09/10/2025 | Press release | Distributed by Public on 09/10/2025 07:48
Subway on-time performance (OTP) last year and in the first half of 2025 remained better than in 2019, but the causes of delays have changed as riders have returned. The Metropolitan Transportation Authority (MTA) has an opportunity to further improve performance and reduce troubling delays by targeting the main issues slowing down trains, including planned maintenance work, police and medical issues on trains and platforms, and signal and subway equipment problems according to a new report released by State Comptroller Thomas P. DiNapoli.
"As the MTA prioritizes work in its capital program and brings back riders, it's important to understand where and how subway service is being disrupted and delayed," DiNapoli said. "Targeting problem areas like signals and issues with subway cars that add to delays can improve straphangers experience and boost ridership. Working with the Police Department, Fire Department, and Homeless Services can also help reduce incidents that cause delays. Above all, the MTA should be clear and open about the work it is prioritizing to reduce delays and how those actions will benefit the public."
Under MTA/NYC Transit rules, a subway is on time if it reaches its last stop within five minutes of its scheduled arrival without skipping any stops. With far fewer straphangers during the pandemic and reduced overnight service, subways on-time performance (OTP) reached as high as 85% in 2021. As ridership and overnight service came back, delays have risen again.
Last year, the MTA ran 2.7 million trains with 486,614 experiencing delays. In other words, 82.2% ran on time, a slightly better performance than the pre-pandemic rate of 81.1% in 2019, as the system ran more trains in 2024 than it did that year.
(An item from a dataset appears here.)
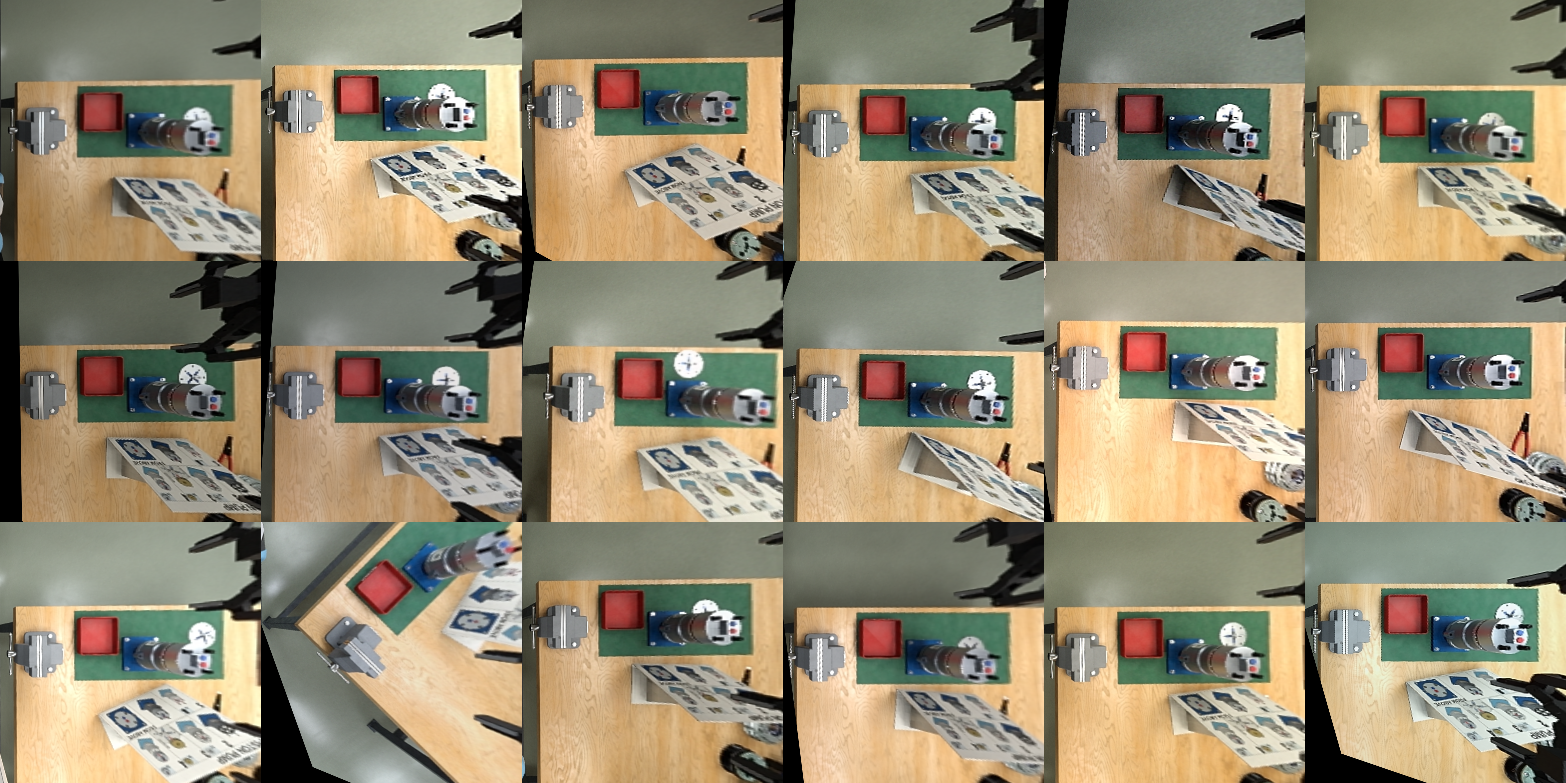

So far, 2025 has seen improvement. Through June, as ridership increased to 75% of pre-pandemic levels, there have been 214,714 delays, down 13% compared to the same period last year.
Understanding the causes of delays is key to improving subway service:
Subway delays are likely to increase with ridership and while the MTA cannot control them all, there are areas, particularly related to signals, equipment, and infrastructure where it can target investments to improve service, as it did in recent years under the Subway Action Plan. DiNapoli's report called on the MTA to explain how this spending will help reduce delays associated with those causes. The MTA must also be transparent about the methodological changes it has made in how it calculates delays by sharing data on New York State OpenData, with the relevant board committees and the public. It should also explain how these changing methodologies affect comparisons of delay data and how such changes will improve its ability to respond to delays.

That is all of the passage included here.